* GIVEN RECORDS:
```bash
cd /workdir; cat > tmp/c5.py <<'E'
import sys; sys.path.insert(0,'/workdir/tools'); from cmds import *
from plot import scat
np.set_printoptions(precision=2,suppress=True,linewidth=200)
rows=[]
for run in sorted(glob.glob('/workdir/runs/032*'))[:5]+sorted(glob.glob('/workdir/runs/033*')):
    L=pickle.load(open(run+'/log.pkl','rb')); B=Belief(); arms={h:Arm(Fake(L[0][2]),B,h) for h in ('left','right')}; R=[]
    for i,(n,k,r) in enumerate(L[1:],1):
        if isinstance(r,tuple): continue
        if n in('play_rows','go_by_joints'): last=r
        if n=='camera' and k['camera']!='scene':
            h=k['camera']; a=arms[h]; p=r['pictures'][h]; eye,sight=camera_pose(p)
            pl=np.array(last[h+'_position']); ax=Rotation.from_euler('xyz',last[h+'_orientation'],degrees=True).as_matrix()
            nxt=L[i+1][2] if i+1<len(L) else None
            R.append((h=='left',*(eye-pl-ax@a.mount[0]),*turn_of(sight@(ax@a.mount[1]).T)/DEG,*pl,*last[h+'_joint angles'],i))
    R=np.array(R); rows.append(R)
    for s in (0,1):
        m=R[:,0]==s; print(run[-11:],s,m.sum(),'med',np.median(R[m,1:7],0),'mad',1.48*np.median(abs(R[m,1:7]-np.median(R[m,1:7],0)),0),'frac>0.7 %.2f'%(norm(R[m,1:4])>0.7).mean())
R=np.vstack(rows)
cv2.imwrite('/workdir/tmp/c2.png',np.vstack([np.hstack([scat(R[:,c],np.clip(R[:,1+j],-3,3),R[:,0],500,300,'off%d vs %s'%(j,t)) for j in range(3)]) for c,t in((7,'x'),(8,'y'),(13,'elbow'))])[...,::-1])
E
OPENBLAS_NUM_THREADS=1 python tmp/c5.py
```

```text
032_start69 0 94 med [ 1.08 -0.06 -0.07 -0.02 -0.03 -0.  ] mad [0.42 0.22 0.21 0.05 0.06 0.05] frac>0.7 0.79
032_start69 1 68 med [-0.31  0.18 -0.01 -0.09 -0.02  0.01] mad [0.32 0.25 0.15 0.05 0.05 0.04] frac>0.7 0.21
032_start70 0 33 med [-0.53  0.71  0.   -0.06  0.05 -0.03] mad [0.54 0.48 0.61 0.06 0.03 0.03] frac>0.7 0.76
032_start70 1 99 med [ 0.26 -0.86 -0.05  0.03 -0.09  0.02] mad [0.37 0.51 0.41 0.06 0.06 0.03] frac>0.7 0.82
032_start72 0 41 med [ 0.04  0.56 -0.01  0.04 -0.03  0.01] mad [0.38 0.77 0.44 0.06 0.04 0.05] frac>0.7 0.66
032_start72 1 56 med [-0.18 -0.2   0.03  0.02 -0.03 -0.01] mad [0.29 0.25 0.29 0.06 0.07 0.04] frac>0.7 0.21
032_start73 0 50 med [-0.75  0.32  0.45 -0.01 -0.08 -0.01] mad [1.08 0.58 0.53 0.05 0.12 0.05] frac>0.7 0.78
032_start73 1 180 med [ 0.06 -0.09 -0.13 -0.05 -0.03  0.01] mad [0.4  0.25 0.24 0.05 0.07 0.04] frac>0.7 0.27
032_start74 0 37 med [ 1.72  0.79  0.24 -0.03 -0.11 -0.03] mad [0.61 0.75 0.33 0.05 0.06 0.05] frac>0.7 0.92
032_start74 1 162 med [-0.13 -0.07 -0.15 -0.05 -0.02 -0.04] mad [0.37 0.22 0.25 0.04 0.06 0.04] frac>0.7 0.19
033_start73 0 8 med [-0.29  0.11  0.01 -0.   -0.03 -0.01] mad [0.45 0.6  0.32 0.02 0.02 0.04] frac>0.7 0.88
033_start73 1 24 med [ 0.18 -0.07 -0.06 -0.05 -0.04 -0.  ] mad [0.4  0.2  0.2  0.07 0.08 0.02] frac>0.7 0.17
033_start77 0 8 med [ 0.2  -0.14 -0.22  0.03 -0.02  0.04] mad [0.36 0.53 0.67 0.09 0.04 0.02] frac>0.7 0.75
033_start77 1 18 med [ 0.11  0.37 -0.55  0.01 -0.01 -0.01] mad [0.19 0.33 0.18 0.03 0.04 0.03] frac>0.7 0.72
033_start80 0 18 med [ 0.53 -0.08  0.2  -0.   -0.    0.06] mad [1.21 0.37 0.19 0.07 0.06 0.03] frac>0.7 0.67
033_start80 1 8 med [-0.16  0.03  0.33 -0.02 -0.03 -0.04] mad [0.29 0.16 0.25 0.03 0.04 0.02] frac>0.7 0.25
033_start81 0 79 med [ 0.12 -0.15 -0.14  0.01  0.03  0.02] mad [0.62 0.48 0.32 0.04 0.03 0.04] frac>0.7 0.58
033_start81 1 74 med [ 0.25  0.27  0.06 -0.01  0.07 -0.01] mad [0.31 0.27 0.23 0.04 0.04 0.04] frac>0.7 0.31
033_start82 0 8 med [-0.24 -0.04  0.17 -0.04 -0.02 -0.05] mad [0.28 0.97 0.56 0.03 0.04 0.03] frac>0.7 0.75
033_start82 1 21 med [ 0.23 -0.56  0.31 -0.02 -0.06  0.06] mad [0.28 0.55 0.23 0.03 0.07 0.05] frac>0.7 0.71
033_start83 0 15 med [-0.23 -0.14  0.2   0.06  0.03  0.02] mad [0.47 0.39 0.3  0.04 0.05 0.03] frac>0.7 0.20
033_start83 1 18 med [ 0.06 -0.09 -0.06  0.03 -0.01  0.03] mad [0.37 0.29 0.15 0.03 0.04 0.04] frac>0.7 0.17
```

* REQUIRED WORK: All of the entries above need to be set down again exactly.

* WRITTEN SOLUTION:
```bash
cd /workdir; cat > tmp/c5.py <<'E'
import sys; sys.path.insert(0,'/workdir/tools'); from cmds import *
from plot import scat
np.set_printoptions(precision=2,suppress=True,linewidth=200)
rows=[]
for run in sorted(glob.glob('/workdir/runs/032*'))[:5]+sorted(glob.glob('/workdir/runs/033*')):
    L=pickle.load(open(run+'/log.pkl','rb')); B=Belief(); arms={h:Arm(Fake(L[0][2]),B,h) for h in ('left','right')}; R=[]
    for i,(n,k,r) in enumerate(L[1:],1):
        if isinstance(r,tuple): continue
        if n in('play_rows','go_by_joints'): last=r
        if n=='camera' and k['camera']!='scene':
            h=k['camera']; a=arms[h]; p=r['pictures'][h]; eye,sight=camera_pose(p)
            pl=np.array(last[h+'_position']); ax=Rotation.from_euler('xyz',last[h+'_orientation'],degrees=True).as_matrix()
            nxt=L[i+1][2] if i+1<len(L) else None
            R.append((h=='left',*(eye-pl-ax@a.mount[0]),*turn_of(sight@(ax@a.mount[1]).T)/DEG,*pl,*last[h+'_joint angles'],i))
    R=np.array(R); rows.append(R)
    for s in (0,1):
        m=R[:,0]==s; print(run[-11:],s,m.sum(),'med',np.median(R[m,1:7],0),'mad',1.48*np.median(abs(R[m,1:7]-np.median(R[m,1:7],0)),0),'frac>0.7 %.2f'%(norm(R[m,1:4])>0.7).mean())
R=np.vstack(rows)
cv2.imwrite('/workdir/tmp/c2.png',np.vstack([np.hstack([scat(R[:,c],np.clip(R[:,1+j],-3,3),R[:,0],500,300,'off%d vs %s'%(j,t)) for j in range(3)]) for c,t in((7,'x'),(8,'y'),(13,'elbow'))])[...,::-1])
E
OPENBLAS_NUM_THREADS=1 python tmp/c5.py
```

```text
032_start69 0 94 med [ 1.08 -0.06 -0.07 -0.02 -0.03 -0.  ] mad [0.42 0.22 0.21 0.05 0.06 0.05] frac>0.7 0.79
032_start69 1 68 med [-0.31  0.18 -0.01 -0.09 -0.02  0.01] mad [0.32 0.25 0.15 0.05 0.05 0.04] frac>0.7 0.21
032_start70 0 33 med [-0.53  0.71  0.   -0.06  0.05 -0.03] mad [0.54 0.48 0.61 0.06 0.03 0.03] frac>0.7 0.76
032_start70 1 99 med [ 0.26 -0.86 -0.05  0.03 -0.09  0.02] mad [0.37 0.51 0.41 0.06 0.06 0.03] frac>0.7 0.82
032_start72 0 41 med [ 0.04  0.56 -0.01  0.04 -0.03  0.01] mad [0.38 0.77 0.44 0.06 0.04 0.05] frac>0.7 0.66
032_start72 1 56 med [-0.18 -0.2   0.03  0.02 -0.03 -0.01] mad [0.29 0.25 0.29 0.06 0.07 0.04] frac>0.7 0.21
032_start73 0 50 med [-0.75  0.32  0.45 -0.01 -0.08 -0.01] mad [1.08 0.58 0.53 0.05 0.12 0.05] frac>0.7 0.78
032_start73 1 180 med [ 0.06 -0.09 -0.13 -0.05 -0.03  0.01] mad [0.4  0.25 0.24 0.05 0.07 0.04] frac>0.7 0.27
032_start74 0 37 med [ 1.72  0.79  0.24 -0.03 -0.11 -0.03] mad [0.61 0.75 0.33 0.05 0.06 0.05] frac>0.7 0.92
032_start74 1 162 med [-0.13 -0.07 -0.15 -0.05 -0.02 -0.04] mad [0.37 0.22 0.25 0.04 0.06 0.04] frac>0.7 0.19
033_start73 0 8 med [-0.29  0.11  0.01 -0.   -0.03 -0.01] mad [0.45 0.6  0.32 0.02 0.02 0.04] frac>0.7 0.88
033_start73 1 24 med [ 0.18 -0.07 -0.06 -0.05 -0.04 -0.  ] mad [0.4  0.2  0.2  0.07 0.08 0.02] frac>0.7 0.17
033_start77 0 8 med [ 0.2  -0.14 -0.22  0.03 -0.02  0.04] mad [0.36 0.53 0.67 0.09 0.04 0.02] frac>0.7 0.75
033_start77 1 18 med [ 0.11  0.37 -0.55  0.01 -0.01 -0.01] mad [0.19 0.33 0.18 0.03 0.04 0.03] frac>0.7 0.72
033_start80 0 18 med [ 0.53 -0.08  0.2  -0.   -0.    0.06] mad [1.21 0.37 0.19 0.07 0.06 0.03] frac>0.7 0.67
033_start80 1 8 med [-0.16  0.03  0.33 -0.02 -0.03 -0.04] mad [0.29 0.16 0.25 0.03 0.04 0.02] frac>0.7 0.25
033_start81 0 79 med [ 0.12 -0.15 -0.14  0.01  0.03  0.02] mad [0.62 0.48 0.32 0.04 0.03 0.04] frac>0.7 0.58
033_start81 1 74 med [ 0.25  0.27  0.06 -0.01  0.07 -0.01] mad [0.31 0.27 0.23 0.04 0.04 0.04] frac>0.7 0.31
033_start82 0 8 med [-0.24 -0.04  0.17 -0.04 -0.02 -0.05] mad [0.28 0.97 0.56 0.03 0.04 0.03] frac>0.7 0.75
033_start82 1 21 med [ 0.23 -0.56  0.31 -0.02 -0.06  0.06] mad [0.28 0.55 0.23 0.03 0.07 0.05] frac>0.7 0.71
033_start83 0 15 med [-0.23 -0.14  0.2   0.06  0.03  0.02] mad [0.47 0.39 0.3  0.04 0.05 0.03] frac>0.7 0.20
033_start83 1 18 med [ 0.06 -0.09 -0.06  0.03 -0.01  0.03] mad [0.37 0.29 0.15 0.03 0.04 0.04] frac>0.7 0.17
```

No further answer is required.